Lienhard’s book has really challenged me. He describes the process of invention much like Doc Searls would talk about snowballs in blogs: a series of small events, with many different and disconnected people participating, somehow serendipitously coming up with coherent inventions over time. Or maybe it’s David Weinberger and Small Pieces Loosely Joined, the way Lienhard describes it.
He makes a number of fascinating points, things I have thought about but not really comprehended, I needed to read his prose to get to my Meringue Moment.

Four key points stand out:

One, that invention is a response to a community want, a communal hunger for something, a passion that creates a Zeitgeist that must be obeyed.
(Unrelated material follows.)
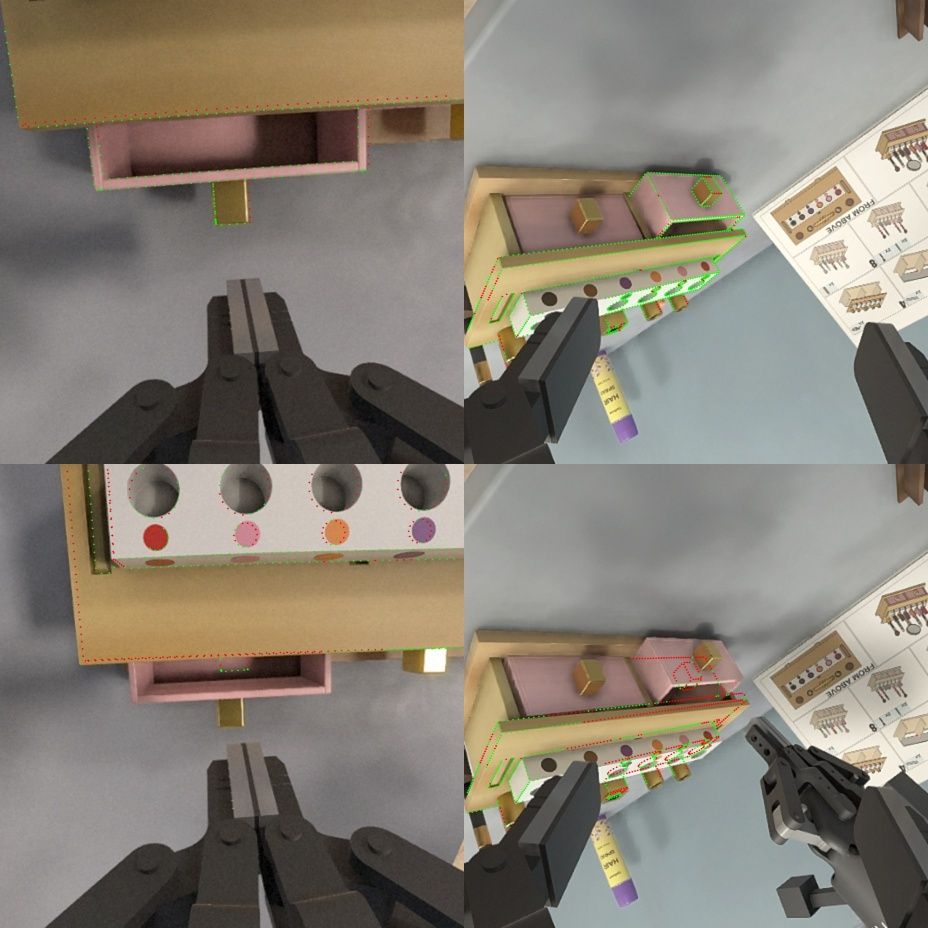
Two, that the invention is actually made up of a whole lot of small pieces, whose ideas came from different people, whose attempts at converting ideas into inventions came from different people, whose experiences of such attempts were shared openly most of the time, and that a whole heap of time tended to pass before a coherent invention came out in response to the Zeitgeist.

Three, that we tend to celebrate the Light-At-The-End-Of-The-Tunnel, somehow imbuing heroic values to the last person in that chain, often not knowing what went before, sometimes not caring.

Four, this need of ours, to name and label and date and time the “invention” and its “inventor”, is contrary to what really happened, misinformed at best and corrupt at worst.

There are many other ideas in the book, it will take me time to explore and digest them. But what I have read and understood so far supports everything I espouse about collaboration and teamwork and sharing and co-creation of value and serendipity and community.

More later. Probably within a week, I plan to watch as much of the Ryder Cup as I can while packing and lazing.